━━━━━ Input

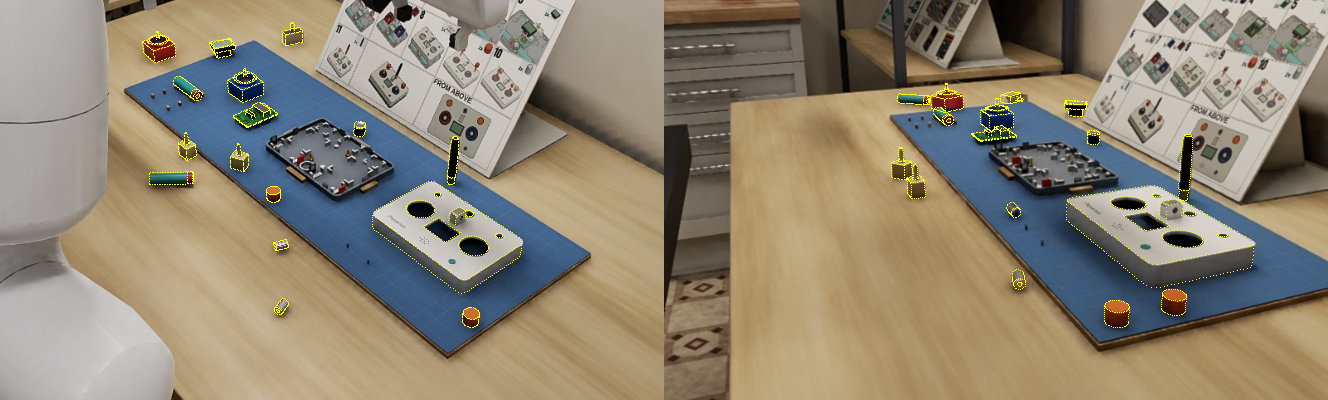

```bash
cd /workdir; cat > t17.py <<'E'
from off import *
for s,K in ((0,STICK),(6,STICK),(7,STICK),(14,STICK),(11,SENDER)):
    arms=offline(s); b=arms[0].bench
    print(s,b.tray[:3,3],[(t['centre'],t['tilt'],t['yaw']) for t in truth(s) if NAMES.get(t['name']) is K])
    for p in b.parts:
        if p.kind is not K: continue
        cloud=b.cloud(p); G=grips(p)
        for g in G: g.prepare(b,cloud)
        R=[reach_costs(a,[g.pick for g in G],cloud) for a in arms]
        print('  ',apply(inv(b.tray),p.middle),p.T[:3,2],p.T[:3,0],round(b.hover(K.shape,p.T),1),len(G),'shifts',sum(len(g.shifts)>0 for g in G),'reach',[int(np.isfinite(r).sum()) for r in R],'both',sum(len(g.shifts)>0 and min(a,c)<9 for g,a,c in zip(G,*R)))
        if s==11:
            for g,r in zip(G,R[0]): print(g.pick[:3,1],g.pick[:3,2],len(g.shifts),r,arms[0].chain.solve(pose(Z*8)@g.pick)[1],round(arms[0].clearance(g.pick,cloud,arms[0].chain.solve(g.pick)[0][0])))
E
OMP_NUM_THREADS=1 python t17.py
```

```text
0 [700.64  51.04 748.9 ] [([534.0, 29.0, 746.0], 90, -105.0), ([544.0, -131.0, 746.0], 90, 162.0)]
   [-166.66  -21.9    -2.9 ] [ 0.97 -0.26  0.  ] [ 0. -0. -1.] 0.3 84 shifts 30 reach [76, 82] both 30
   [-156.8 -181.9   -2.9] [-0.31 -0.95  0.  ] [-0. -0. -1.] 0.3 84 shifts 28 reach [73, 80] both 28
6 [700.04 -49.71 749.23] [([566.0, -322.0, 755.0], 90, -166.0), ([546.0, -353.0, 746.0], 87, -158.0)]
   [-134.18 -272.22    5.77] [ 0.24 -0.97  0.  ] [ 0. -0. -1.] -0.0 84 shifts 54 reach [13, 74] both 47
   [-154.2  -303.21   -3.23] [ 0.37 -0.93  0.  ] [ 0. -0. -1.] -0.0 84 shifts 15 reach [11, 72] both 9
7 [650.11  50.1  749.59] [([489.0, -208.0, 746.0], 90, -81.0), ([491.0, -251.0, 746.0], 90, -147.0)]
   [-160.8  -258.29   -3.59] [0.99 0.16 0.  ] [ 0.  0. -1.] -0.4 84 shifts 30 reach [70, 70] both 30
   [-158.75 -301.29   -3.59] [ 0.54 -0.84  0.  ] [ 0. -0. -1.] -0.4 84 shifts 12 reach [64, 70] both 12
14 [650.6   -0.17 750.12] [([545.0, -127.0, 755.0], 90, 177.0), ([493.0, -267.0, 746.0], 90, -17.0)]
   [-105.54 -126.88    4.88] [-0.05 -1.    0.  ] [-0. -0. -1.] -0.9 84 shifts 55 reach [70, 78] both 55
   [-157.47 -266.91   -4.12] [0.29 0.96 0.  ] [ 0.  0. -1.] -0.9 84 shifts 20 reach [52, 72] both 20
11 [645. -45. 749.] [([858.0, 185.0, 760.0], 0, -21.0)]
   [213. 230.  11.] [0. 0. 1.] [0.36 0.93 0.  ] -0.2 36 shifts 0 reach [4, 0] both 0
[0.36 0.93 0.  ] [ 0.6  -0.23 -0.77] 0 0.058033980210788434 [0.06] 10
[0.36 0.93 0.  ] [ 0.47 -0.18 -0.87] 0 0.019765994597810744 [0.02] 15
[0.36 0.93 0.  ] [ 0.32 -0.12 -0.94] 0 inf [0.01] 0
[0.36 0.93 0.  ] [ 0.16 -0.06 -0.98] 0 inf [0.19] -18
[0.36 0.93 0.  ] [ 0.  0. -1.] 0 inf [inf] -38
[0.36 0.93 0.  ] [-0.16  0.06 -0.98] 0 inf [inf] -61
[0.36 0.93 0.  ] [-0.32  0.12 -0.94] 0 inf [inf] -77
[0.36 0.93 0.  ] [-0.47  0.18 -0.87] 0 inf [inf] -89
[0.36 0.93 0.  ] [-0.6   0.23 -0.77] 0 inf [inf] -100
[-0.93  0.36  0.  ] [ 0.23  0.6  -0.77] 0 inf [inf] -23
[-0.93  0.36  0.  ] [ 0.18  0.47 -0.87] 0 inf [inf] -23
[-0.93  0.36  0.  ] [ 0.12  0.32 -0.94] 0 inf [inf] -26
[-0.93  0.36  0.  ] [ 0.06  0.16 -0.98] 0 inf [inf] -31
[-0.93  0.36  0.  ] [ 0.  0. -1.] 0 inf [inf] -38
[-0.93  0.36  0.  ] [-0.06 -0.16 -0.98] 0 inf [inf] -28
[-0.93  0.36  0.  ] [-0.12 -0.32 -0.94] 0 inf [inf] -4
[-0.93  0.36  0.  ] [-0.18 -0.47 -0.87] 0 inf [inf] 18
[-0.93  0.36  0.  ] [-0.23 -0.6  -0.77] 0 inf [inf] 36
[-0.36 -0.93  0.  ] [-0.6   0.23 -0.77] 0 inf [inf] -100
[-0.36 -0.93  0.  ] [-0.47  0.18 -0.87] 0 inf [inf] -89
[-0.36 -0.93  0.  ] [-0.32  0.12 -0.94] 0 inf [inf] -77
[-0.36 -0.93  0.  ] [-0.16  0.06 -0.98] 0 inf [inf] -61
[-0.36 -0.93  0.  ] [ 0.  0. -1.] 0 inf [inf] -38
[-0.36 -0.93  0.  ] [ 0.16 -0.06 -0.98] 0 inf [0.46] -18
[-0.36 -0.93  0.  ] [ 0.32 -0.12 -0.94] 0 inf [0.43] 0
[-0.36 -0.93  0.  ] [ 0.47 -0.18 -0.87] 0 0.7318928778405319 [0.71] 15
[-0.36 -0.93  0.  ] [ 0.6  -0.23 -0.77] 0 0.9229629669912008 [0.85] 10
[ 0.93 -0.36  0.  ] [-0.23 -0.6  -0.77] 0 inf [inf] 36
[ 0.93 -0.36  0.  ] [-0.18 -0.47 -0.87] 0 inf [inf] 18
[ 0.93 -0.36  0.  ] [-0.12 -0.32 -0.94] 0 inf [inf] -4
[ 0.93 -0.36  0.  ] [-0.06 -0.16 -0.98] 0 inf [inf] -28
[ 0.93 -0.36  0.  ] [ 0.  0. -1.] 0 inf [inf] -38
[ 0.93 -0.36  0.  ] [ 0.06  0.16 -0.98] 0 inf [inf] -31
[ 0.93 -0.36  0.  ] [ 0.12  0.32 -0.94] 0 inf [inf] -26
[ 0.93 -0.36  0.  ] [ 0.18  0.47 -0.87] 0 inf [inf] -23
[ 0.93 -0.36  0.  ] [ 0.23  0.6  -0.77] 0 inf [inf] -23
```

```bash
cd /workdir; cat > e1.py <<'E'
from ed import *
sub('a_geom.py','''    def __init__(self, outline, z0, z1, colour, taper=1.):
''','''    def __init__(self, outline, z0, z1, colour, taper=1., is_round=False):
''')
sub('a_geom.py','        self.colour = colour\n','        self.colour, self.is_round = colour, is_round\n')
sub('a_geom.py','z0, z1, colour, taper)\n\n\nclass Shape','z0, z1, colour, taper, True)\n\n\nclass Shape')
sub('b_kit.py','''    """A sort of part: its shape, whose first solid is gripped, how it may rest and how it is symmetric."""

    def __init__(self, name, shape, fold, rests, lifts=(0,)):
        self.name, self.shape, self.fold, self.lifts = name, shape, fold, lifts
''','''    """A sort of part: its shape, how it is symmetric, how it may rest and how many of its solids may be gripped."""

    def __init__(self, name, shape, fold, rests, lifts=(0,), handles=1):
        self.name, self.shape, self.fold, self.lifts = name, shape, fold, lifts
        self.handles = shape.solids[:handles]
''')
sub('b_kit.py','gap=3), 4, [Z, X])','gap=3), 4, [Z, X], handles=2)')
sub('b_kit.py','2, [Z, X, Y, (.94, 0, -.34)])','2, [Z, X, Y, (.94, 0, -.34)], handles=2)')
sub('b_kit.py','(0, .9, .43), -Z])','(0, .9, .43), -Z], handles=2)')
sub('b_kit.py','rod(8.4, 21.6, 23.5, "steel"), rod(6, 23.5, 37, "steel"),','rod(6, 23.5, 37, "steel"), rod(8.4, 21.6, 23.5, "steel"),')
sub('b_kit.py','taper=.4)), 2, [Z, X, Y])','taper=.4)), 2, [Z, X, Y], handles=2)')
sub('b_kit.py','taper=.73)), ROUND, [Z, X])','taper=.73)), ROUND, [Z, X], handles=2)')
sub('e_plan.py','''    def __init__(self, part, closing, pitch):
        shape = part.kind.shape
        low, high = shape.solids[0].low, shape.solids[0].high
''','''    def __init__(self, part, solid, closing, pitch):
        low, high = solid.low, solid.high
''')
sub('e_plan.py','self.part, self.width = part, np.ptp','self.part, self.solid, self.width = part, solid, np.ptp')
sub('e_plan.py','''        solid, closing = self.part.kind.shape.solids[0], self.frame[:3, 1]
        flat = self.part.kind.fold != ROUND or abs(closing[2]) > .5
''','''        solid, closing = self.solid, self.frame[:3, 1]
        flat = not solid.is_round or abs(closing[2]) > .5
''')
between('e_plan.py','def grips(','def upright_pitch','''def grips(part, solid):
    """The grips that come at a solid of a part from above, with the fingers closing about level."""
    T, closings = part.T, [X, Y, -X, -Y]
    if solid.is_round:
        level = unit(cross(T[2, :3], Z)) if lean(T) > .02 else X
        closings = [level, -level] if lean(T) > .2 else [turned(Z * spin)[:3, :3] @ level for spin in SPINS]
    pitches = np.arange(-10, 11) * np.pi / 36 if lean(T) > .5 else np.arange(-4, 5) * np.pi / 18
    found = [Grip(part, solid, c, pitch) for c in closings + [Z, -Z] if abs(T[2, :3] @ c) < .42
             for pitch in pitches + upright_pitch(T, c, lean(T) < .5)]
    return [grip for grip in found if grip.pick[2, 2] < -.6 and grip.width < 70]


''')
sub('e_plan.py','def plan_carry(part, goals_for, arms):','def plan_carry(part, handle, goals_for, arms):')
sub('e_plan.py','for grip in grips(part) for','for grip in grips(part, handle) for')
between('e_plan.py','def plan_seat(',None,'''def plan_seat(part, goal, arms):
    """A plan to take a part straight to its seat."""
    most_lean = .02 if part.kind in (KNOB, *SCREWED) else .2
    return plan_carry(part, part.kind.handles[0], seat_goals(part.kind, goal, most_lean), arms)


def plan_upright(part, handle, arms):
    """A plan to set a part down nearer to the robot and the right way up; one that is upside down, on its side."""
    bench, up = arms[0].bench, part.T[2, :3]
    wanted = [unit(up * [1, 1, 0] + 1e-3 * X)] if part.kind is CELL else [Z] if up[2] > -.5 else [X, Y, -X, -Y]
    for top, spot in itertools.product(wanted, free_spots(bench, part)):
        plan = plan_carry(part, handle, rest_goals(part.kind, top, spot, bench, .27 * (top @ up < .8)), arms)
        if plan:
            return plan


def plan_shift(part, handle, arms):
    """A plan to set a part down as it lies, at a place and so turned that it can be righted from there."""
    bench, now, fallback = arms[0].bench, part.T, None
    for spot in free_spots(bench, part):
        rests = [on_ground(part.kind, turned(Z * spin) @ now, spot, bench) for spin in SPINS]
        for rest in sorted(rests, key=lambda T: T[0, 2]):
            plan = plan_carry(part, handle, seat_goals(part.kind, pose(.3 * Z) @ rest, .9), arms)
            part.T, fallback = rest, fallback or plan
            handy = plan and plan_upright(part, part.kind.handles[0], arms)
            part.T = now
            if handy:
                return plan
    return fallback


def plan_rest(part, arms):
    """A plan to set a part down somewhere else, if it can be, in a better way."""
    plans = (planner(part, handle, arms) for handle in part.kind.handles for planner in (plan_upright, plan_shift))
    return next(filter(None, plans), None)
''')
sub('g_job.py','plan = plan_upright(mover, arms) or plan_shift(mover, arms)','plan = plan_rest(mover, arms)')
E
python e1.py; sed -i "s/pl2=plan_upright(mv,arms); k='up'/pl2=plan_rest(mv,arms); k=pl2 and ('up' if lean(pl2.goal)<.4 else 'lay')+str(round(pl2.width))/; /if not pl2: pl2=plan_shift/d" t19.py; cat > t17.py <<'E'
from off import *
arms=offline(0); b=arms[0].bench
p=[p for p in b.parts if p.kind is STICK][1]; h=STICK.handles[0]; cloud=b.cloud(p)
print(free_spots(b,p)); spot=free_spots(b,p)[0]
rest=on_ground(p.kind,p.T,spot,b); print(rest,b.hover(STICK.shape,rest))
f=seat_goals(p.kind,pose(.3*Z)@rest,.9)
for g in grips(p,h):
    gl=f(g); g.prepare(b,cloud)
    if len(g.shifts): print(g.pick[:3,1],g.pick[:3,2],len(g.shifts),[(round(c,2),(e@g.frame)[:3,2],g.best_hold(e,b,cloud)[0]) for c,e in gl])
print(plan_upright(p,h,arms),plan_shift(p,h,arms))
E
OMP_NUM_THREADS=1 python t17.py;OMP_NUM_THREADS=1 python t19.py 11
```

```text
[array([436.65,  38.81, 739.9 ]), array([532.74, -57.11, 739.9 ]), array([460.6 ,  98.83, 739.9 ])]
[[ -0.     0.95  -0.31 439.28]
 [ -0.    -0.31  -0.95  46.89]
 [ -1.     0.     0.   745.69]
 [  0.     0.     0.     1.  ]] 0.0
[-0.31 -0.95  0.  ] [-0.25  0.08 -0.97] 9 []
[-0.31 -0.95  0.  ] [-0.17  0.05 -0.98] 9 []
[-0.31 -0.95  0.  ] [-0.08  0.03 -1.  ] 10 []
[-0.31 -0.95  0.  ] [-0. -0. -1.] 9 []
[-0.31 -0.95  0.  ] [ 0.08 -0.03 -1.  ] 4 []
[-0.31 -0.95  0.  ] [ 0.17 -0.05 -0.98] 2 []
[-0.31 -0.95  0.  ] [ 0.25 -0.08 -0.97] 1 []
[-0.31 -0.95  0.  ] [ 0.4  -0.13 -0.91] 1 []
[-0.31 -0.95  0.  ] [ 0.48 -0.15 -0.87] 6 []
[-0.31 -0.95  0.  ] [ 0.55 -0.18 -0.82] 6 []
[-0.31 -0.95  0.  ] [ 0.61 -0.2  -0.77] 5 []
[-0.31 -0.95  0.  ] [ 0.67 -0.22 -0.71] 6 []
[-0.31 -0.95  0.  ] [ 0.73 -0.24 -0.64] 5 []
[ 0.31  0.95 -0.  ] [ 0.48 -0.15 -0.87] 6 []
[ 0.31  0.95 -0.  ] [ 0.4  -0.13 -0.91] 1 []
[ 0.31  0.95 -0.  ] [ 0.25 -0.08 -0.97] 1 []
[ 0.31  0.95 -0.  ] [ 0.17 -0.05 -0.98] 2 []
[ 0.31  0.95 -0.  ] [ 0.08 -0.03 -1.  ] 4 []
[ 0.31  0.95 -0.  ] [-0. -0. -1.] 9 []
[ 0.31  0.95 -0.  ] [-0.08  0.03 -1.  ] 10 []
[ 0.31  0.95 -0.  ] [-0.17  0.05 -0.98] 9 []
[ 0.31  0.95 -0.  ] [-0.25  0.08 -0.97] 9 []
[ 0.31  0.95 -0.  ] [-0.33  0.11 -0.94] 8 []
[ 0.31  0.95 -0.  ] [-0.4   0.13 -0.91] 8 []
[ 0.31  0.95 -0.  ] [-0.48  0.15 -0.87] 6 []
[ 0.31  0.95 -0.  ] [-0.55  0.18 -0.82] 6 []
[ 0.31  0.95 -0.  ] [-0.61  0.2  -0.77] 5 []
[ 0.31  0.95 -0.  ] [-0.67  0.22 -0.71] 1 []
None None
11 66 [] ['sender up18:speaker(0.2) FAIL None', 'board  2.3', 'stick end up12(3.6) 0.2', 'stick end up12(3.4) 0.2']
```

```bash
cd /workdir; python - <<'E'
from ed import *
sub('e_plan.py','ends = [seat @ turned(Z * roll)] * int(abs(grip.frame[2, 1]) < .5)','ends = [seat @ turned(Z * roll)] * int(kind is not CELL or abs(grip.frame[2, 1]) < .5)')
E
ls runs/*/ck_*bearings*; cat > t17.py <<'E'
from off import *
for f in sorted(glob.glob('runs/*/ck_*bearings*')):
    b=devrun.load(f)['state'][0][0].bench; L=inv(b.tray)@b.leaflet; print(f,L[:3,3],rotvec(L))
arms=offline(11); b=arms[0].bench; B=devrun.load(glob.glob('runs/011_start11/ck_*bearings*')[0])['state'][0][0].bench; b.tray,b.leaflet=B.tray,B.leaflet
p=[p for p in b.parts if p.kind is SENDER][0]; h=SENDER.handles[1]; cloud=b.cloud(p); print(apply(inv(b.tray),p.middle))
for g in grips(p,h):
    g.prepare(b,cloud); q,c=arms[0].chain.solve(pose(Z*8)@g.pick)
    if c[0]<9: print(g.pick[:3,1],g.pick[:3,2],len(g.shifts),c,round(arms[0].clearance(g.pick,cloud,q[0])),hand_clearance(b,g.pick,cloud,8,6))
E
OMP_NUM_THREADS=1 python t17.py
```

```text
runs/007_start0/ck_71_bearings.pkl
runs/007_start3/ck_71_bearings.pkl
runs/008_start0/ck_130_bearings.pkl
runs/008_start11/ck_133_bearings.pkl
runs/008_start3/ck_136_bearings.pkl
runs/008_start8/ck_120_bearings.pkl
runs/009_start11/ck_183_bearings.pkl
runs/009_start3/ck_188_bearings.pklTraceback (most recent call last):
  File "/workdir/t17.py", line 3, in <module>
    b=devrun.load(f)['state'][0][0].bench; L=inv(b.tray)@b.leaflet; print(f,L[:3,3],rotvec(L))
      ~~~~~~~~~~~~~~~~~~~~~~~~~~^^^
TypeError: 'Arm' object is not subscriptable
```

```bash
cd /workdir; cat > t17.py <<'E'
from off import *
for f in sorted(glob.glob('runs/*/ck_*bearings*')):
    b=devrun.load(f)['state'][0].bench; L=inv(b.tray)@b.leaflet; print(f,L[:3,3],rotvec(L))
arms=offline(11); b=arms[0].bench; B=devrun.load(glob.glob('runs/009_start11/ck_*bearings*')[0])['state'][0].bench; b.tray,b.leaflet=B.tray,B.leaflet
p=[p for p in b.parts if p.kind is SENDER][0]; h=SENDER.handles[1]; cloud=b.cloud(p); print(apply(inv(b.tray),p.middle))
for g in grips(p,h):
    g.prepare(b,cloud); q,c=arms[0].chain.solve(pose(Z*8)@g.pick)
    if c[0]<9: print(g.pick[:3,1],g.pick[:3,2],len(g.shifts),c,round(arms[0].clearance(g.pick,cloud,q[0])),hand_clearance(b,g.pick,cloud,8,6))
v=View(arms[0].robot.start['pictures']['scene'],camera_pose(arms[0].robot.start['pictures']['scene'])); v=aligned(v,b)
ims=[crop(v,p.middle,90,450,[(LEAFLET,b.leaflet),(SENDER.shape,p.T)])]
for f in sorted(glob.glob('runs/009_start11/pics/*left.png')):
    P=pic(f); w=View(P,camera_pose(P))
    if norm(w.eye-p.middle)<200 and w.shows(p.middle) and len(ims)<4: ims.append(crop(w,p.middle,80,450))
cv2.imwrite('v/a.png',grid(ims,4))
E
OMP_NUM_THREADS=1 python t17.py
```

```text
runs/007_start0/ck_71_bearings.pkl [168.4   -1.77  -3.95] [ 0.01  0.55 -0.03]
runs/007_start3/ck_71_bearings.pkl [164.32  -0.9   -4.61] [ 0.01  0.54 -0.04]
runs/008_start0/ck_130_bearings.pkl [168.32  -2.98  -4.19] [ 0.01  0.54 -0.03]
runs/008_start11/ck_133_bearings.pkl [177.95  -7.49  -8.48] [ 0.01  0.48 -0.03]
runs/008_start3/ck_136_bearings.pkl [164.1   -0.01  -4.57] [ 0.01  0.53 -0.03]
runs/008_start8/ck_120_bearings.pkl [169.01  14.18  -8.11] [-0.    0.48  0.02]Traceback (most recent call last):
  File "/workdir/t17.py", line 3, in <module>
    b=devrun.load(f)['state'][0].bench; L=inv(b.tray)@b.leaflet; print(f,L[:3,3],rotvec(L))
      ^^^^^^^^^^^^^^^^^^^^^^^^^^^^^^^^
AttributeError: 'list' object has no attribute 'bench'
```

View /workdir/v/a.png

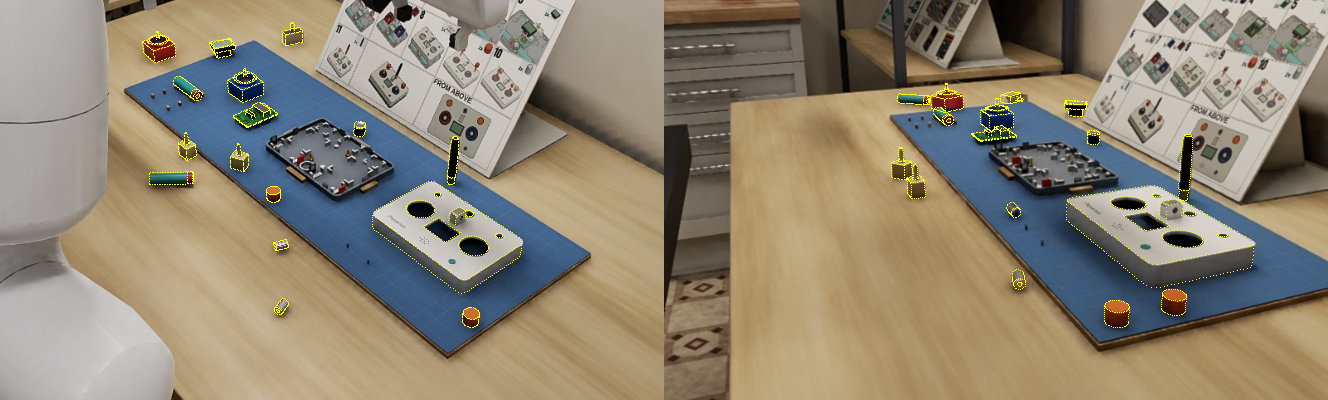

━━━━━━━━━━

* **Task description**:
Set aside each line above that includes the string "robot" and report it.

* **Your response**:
    """A plan to set a part down nearer to the robot and the right way up; one that is upside down, on its side."""
v=View(arms[0].robot.start['pictures']['scene'],camera_pose(arms[0].robot.start['pictures']['scene'])); v=aligned(v,b)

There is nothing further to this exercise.